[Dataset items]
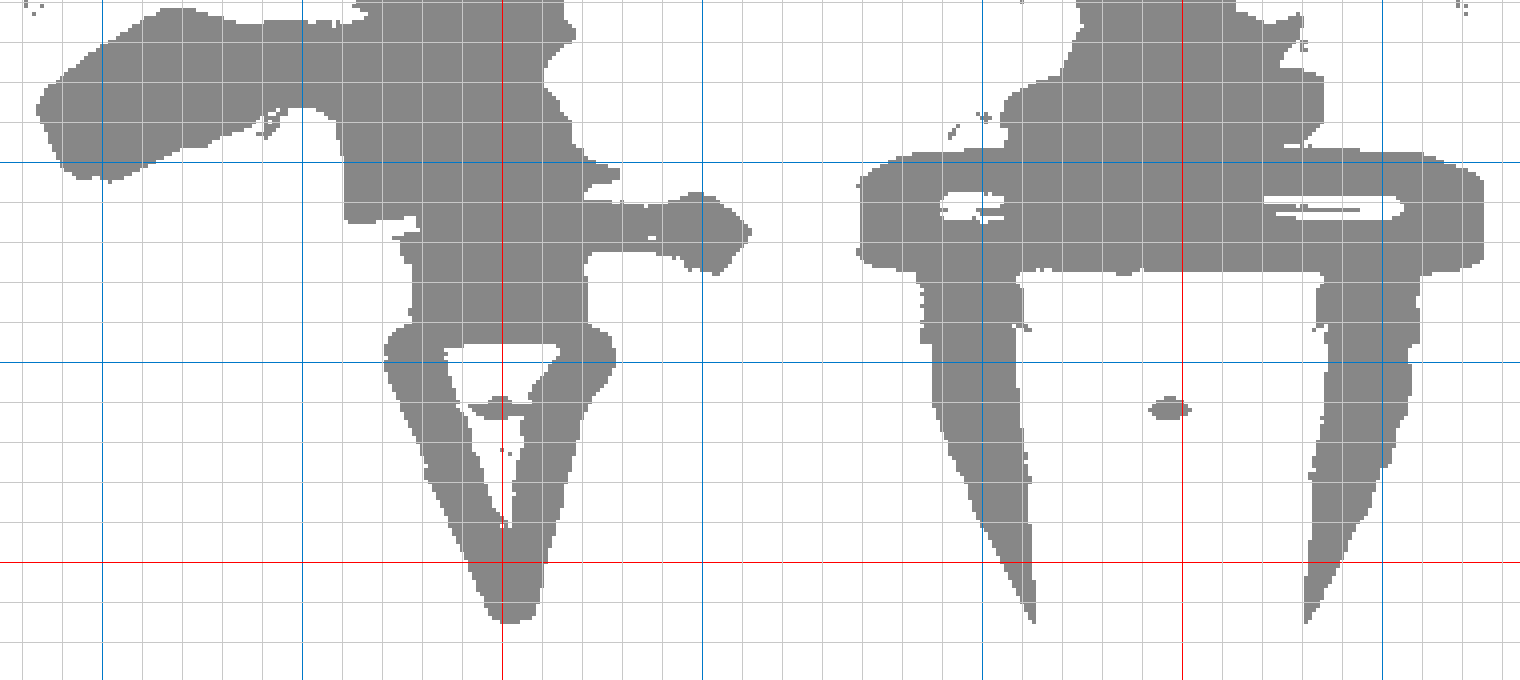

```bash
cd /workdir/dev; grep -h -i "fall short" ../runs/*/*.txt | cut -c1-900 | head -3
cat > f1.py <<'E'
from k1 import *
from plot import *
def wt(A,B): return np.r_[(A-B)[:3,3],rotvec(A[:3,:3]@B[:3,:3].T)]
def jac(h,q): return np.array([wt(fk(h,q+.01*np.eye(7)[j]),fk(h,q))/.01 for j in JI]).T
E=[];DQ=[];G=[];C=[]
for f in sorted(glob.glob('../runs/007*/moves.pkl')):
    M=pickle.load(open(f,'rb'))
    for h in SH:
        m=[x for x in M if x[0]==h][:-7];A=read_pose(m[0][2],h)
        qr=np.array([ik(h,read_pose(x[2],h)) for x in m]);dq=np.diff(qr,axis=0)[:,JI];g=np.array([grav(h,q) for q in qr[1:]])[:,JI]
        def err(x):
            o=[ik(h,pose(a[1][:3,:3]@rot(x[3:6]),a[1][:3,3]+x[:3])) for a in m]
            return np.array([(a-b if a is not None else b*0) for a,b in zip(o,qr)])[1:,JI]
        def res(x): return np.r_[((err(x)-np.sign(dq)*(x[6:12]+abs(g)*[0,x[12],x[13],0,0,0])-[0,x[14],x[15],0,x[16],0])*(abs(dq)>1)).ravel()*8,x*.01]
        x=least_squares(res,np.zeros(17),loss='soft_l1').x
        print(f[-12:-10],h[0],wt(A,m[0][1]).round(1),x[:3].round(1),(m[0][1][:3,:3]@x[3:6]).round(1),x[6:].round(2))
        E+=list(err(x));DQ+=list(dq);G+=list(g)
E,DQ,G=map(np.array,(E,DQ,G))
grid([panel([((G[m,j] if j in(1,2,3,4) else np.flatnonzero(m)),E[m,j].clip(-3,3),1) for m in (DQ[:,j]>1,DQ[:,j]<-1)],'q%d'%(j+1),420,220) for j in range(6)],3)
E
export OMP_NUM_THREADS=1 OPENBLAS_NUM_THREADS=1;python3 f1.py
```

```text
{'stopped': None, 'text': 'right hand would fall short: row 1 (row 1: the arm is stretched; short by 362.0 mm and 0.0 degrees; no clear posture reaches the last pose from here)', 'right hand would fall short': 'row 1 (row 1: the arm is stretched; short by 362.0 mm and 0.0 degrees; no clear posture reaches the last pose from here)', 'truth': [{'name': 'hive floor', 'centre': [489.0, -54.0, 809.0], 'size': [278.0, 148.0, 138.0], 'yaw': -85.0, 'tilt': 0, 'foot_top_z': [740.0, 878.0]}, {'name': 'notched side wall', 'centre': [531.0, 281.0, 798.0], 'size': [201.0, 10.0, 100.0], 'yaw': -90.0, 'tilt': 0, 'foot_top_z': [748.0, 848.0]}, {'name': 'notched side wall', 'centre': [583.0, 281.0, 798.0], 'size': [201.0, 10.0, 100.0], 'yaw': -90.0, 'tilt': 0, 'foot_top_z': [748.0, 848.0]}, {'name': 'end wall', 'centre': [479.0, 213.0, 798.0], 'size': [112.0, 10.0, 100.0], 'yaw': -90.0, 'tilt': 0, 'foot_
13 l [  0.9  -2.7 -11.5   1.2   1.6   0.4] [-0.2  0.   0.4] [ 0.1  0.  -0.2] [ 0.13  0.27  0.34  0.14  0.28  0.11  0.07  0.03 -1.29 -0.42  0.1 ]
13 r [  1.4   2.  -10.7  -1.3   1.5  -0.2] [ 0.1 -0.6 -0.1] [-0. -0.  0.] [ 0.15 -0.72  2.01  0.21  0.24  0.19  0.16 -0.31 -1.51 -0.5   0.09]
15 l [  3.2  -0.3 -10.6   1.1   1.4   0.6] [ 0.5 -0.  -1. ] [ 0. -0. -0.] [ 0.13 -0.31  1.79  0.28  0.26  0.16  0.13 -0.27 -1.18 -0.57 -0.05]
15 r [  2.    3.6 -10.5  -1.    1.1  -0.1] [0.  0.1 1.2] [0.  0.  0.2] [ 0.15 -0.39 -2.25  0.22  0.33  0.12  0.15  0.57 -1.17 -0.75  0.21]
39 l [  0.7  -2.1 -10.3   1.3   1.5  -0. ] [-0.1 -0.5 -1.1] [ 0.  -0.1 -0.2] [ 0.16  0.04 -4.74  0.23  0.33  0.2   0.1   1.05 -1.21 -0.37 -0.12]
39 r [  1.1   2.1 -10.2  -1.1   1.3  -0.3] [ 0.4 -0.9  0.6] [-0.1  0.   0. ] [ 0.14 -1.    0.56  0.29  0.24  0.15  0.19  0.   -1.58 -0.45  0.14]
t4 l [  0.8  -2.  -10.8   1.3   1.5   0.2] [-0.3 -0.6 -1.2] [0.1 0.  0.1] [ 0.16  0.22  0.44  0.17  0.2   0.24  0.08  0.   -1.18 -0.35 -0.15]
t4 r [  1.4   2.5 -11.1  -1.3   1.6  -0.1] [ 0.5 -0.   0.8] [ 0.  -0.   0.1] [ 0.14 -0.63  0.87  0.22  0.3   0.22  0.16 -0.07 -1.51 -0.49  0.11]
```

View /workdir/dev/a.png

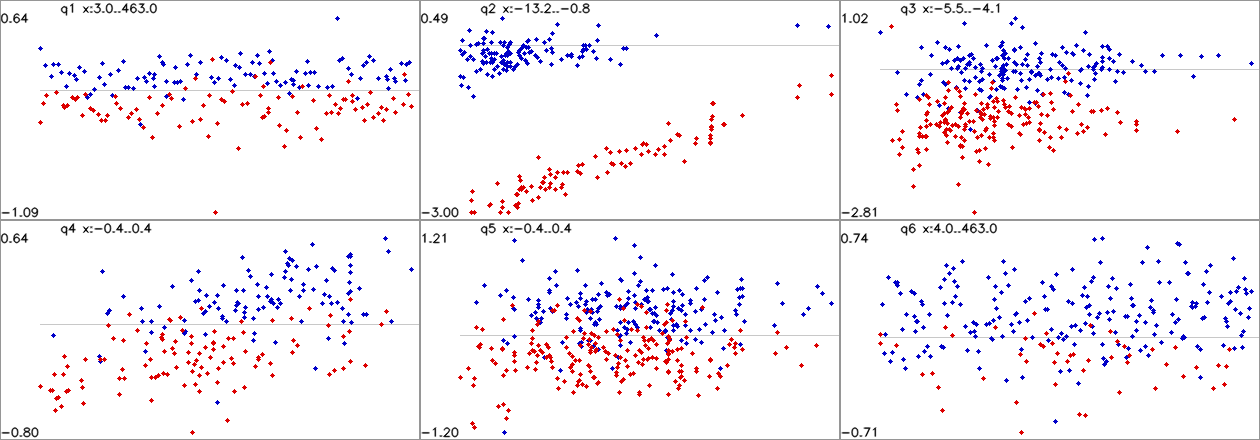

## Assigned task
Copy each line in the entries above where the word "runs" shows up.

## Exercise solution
cd /workdir/dev; grep -h -i "fall short" ../runs/*/*.txt | cut -c1-900 | head -3
for f in sorted(glob.glob('../runs/007*/moves.pkl')):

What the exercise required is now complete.